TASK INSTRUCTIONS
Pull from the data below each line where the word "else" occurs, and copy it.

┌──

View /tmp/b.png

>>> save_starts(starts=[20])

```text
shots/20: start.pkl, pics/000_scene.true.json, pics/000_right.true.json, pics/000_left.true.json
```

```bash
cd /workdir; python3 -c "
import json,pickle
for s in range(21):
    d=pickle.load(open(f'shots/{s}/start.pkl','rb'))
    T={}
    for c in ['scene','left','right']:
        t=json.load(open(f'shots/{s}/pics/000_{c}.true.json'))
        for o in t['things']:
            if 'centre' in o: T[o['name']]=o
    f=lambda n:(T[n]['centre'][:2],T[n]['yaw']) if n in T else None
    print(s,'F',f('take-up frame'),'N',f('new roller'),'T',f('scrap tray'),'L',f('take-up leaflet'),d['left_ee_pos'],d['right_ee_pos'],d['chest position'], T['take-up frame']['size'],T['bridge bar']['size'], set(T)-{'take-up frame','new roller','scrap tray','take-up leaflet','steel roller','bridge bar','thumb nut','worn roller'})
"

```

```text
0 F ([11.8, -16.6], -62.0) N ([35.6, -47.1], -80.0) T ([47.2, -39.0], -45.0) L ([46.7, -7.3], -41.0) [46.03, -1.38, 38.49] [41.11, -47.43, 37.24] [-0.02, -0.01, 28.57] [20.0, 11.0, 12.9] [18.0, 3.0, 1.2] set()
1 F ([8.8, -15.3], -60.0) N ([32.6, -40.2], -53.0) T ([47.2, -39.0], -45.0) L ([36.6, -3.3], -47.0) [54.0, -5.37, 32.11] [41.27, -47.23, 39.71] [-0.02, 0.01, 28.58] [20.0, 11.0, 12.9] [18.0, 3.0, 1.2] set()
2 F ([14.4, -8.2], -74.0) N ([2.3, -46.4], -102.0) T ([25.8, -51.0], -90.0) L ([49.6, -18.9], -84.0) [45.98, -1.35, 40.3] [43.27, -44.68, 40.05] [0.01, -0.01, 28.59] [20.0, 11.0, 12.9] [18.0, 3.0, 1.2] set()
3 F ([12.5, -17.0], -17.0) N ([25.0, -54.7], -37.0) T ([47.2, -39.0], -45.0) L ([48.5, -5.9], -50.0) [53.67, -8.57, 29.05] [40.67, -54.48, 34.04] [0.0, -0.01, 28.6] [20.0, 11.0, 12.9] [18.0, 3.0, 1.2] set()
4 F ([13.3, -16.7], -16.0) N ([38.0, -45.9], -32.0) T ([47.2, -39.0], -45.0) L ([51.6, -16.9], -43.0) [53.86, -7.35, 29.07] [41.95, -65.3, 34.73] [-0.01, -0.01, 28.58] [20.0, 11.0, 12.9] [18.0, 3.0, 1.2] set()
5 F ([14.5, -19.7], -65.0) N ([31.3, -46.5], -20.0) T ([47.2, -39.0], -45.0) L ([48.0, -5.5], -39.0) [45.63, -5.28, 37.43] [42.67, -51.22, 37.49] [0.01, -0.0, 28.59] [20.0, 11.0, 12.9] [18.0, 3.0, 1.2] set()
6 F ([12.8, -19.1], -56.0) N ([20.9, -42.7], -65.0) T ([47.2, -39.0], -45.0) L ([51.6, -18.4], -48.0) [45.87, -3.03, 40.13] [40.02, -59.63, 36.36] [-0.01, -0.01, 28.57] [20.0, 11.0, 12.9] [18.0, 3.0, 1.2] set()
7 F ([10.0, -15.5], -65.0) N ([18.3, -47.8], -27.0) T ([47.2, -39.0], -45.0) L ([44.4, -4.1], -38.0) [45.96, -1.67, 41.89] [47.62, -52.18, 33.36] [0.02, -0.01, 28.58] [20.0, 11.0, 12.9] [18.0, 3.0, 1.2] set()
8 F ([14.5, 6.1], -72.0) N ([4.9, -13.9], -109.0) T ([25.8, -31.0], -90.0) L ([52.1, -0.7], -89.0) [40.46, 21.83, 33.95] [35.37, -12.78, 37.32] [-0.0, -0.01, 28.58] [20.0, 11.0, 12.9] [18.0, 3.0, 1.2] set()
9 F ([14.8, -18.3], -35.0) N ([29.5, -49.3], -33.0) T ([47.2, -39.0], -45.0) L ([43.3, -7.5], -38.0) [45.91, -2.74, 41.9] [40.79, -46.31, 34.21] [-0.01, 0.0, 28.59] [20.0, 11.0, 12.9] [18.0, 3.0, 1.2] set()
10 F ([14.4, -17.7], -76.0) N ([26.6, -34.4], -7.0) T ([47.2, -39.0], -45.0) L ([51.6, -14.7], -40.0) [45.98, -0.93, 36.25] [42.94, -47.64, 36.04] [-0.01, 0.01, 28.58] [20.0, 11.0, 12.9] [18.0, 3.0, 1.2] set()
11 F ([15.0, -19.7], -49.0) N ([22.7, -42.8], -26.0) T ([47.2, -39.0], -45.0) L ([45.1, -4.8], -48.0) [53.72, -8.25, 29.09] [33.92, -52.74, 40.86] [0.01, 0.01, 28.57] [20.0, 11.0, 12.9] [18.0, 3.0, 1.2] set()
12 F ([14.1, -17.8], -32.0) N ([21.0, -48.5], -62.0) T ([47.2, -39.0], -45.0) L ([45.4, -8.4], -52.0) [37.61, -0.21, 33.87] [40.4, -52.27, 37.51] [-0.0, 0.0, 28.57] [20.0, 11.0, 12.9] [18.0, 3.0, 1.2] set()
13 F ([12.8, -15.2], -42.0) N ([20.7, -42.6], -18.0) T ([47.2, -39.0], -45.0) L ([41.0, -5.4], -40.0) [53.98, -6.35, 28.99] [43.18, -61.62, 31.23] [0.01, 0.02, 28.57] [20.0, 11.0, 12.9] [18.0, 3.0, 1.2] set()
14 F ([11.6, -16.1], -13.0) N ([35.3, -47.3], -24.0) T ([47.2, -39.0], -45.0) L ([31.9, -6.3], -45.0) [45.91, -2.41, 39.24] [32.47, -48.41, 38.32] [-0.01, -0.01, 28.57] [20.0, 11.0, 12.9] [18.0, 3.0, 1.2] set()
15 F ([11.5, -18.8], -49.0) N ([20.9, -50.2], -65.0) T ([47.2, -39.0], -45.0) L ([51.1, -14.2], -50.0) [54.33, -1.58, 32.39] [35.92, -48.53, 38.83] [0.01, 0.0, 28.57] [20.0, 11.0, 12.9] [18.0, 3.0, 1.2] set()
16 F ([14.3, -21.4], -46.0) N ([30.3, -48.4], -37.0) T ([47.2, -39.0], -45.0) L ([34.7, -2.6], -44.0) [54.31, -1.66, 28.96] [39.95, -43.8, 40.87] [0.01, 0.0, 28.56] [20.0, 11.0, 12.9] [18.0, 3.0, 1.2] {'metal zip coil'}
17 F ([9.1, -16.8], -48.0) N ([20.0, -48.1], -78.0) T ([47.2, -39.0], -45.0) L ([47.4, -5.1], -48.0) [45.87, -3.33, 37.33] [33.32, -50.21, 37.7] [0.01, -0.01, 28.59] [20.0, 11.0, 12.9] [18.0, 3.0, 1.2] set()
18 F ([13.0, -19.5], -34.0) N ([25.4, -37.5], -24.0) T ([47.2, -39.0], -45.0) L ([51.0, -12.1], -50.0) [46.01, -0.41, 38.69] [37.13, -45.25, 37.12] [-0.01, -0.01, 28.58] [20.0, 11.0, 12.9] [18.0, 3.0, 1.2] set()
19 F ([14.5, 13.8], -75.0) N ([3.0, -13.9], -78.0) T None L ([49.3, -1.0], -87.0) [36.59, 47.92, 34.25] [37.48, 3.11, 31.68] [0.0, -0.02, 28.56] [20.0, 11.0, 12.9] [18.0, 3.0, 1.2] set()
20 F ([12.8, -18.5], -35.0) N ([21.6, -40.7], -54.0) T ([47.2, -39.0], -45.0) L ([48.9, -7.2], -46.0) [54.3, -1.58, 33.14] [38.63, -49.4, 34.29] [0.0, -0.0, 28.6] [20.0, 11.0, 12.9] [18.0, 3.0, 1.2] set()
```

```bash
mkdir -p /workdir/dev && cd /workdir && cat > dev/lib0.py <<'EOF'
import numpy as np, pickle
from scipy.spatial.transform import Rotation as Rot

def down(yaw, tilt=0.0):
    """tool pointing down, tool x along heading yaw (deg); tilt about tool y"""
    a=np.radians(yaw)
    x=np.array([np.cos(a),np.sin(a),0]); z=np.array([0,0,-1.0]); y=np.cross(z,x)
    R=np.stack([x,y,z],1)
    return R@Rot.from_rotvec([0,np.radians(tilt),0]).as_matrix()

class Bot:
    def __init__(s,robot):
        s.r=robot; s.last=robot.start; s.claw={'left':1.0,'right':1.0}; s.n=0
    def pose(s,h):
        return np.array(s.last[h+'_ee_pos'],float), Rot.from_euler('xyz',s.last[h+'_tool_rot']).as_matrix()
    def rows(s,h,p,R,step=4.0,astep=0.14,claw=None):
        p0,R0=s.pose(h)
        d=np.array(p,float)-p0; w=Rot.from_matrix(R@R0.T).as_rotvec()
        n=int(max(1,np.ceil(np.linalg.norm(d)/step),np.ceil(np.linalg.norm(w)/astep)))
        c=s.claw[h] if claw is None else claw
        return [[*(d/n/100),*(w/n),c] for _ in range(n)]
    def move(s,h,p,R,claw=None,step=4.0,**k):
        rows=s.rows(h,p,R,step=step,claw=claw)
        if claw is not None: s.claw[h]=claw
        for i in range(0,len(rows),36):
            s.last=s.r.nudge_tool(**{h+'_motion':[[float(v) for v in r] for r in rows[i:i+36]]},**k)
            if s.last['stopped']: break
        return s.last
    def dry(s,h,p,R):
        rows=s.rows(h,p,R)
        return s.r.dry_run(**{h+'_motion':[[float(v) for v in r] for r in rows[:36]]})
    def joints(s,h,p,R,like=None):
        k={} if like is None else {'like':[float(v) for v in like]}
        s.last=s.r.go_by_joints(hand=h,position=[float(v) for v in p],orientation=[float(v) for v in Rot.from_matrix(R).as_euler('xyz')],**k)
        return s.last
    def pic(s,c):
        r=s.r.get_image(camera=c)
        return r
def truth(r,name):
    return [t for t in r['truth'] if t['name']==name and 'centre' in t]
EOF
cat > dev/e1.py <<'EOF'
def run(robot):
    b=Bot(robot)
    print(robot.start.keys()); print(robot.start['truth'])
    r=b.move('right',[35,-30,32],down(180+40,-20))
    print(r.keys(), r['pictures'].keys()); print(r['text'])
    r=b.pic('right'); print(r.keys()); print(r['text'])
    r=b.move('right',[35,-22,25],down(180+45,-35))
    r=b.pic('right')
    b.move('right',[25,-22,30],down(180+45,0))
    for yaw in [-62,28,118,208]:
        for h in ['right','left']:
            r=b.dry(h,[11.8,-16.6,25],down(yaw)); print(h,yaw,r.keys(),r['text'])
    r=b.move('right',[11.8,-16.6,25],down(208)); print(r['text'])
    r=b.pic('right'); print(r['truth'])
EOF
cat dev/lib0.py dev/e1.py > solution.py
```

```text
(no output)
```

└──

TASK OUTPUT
    f=lambda n:(T[n]['centre'][:2],T[n]['yaw']) if n in T else None
        c=s.claw[h] if claw is None else claw
        k={} if like is None else {'like':[float(v) for v in like]}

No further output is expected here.